In the 1930’s there was a poor, little-educated young nun in Poland who started receiving revelations from Jesus encouraging her, indeed compelling her, to teach the world about Divine Mercy. These personal revelations can be read in what is now published as the Diary of St. Faustina Kowalska. As you read through the pages you will see that Faustina had visions of people in Purgatory, people relying on the prayers of the living to help them.
The main
gist of her mystical experiences relate to Jesus as the One bringing Divine Mercy before He comes as Judge. In other words, before we die, if we are repentant, we can rely on the Lord Jesus as the all-merciful One, but when we die, though, we meet Him as Judge.
This is consistent with our creed which says, “He (Jesus) will come again in glory to judge the living and the dead.” Or again, Paul tells us in Romans, 14, “We shall all stand before the judgment seat of God; for it is written, ‘As I live, says the Lord, every knee shall bend before me, and every tongue shall give praise to God.’ So, then, each of us shall give an account of himself to God.”
I find it very interesting that this saint of mercy also tells of purgatory, that phase of transition to eternal life whereby we come to terms with the unforgiven elements of our lives.
St. Faustina is no maudlin Pollyanna wanting everybody to be complacent about the evils we do. Look at our first reading from the Acts of the Apostles. That description of the Church is not one we’d use today to describe how we all relate to one another within the Church. We are a far cry from the idyllic days when everyone lived in common and no one was in need. St. Faustina is also not some little easygoing nice nun saying everything is swell. No, the picture of Purgatory ensures that her messages about Divine Mercy are intimately tied in to how well we keep the commandments, or as our second reading said, “For the love of God is this: that we keep His commandments.”
The very title “Divine Mercy” implies that there’s something to look at with the mercy of forgiveness. If one does not think there is anything to be forgiven, then there is no capacity to drink in the streams of mercy that await the one who asks for forgiveness. The very hard truth of today’s celebration is that there is all the mercy one could need waiting for us if we but ask the Lord for that mercy and learn to trust in that mercy. But if one does not seek out the Lord’s mercy, justice demands an accounting. That’s what the image of Purgatory conveys: that in the end there is justice for the victims of injustice.

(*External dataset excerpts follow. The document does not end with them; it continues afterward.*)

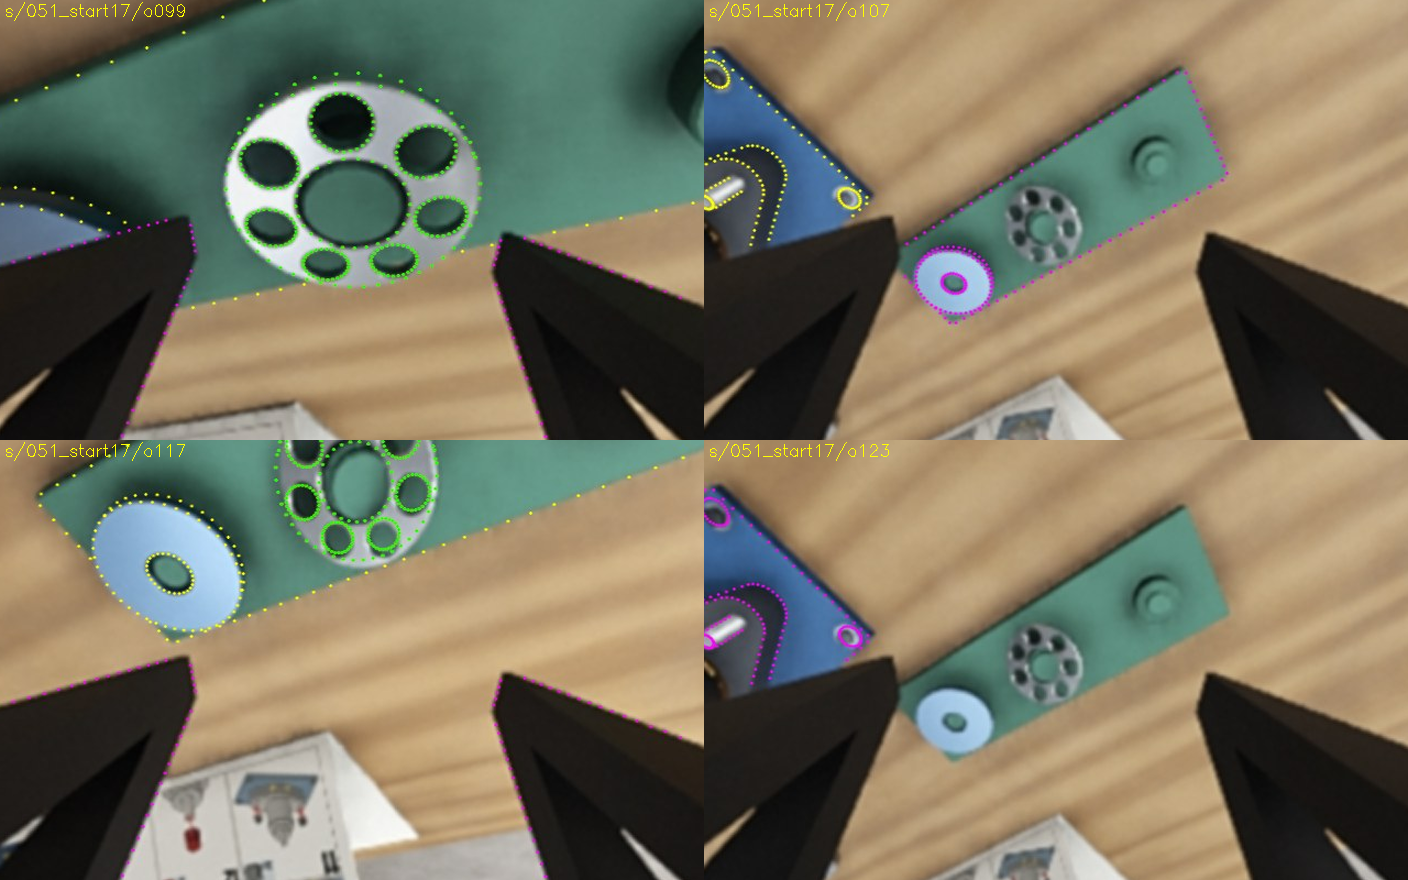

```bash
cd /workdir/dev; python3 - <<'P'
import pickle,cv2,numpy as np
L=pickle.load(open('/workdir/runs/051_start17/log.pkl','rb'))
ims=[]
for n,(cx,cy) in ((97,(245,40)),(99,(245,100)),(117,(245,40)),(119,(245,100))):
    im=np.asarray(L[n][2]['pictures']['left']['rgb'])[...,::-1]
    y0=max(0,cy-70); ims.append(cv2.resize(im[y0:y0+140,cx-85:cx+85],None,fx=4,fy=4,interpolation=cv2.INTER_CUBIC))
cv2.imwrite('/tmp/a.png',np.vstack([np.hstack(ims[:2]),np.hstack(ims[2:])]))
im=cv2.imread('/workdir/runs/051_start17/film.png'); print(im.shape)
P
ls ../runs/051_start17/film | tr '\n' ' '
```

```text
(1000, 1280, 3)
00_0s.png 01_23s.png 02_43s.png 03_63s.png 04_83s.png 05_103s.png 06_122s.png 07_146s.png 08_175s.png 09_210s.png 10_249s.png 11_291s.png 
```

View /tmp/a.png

In Jesus, justice and peace shall kiss. Justice and mercy are two sides of the same coin; and that double sided coin is what buys us peace, the peace that the world cannot give. Without acknowledging our sins, there can be no forgiveness because there would be no capacity to take mercy in. This is the underlying truth of the commission Jesus gives the Church: whose sins you forgive, they are forgiven them; whose sins you retain, they are retained.

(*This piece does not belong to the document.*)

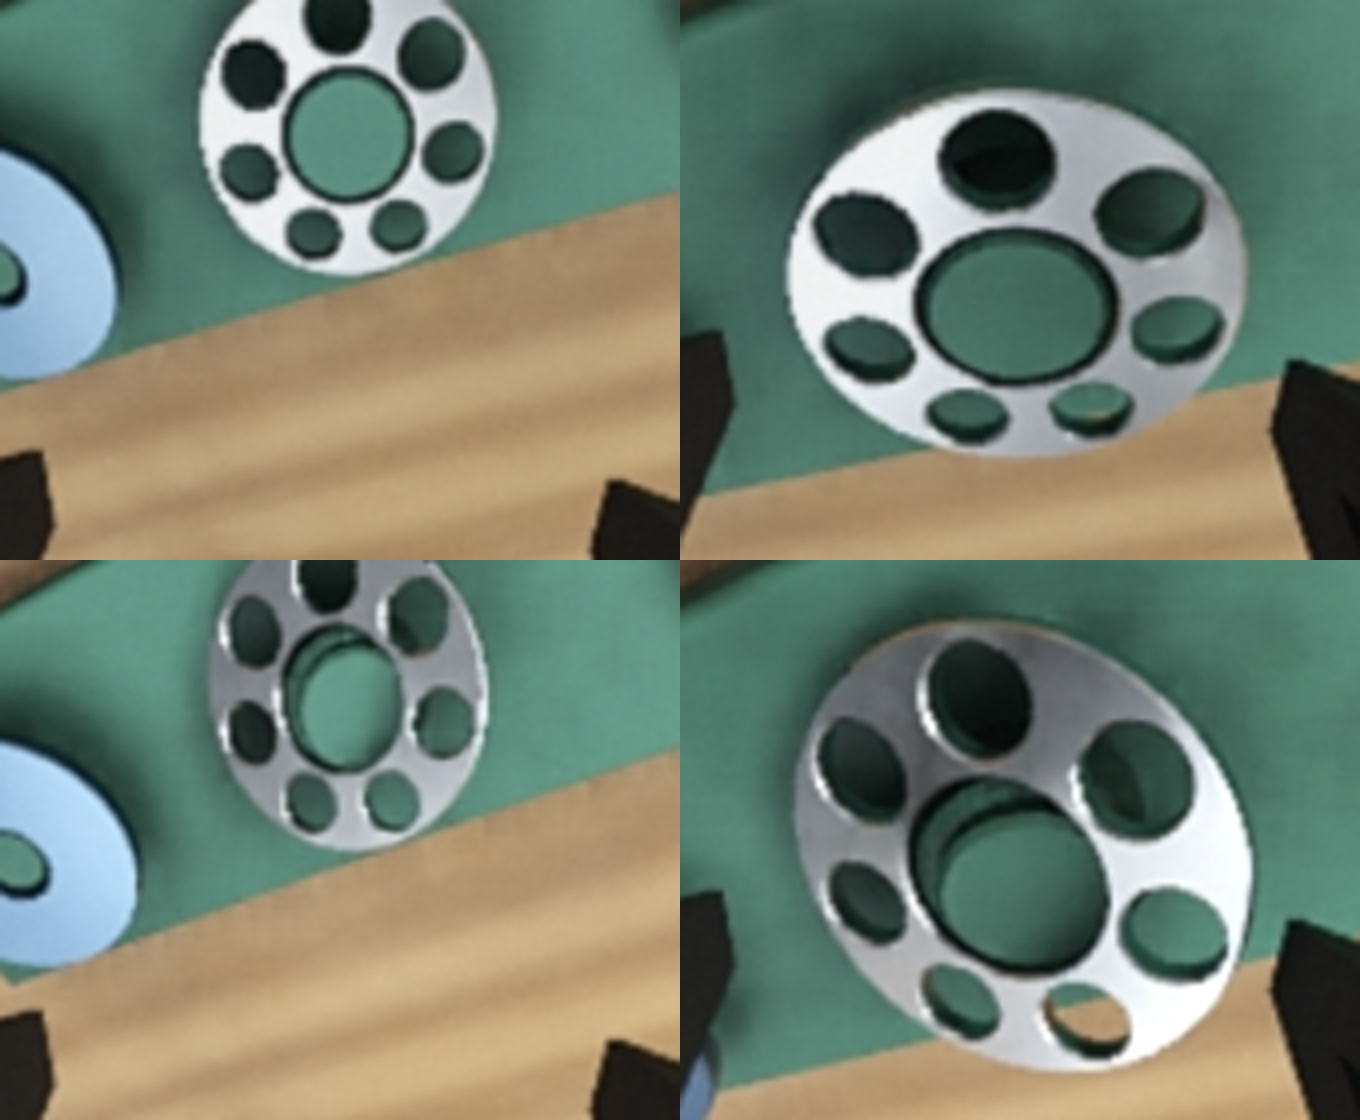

In justice we simply must acknowledge our need for mercy. Mercy is given freely if we acknowledge ourselves as sinners in need of mercy. If we know we need mercy; then we can be merciful to others. If we know mercy and are merciful, then we experience freedom - even in the midst of all that bears down so heavily upon the still fractured picture of the redeemed human race.
The reason the idyllic picture of the Church in the Acts of the Apostles does not describe the Church of our time is because of unrepented sins, and the unrepented sins of others like you and me.
So, let us acknowledge our need for mercy, then abide in that mercy and learn the freedom from fear and the peace of mind that leads us to say: Jesus, I trust in You.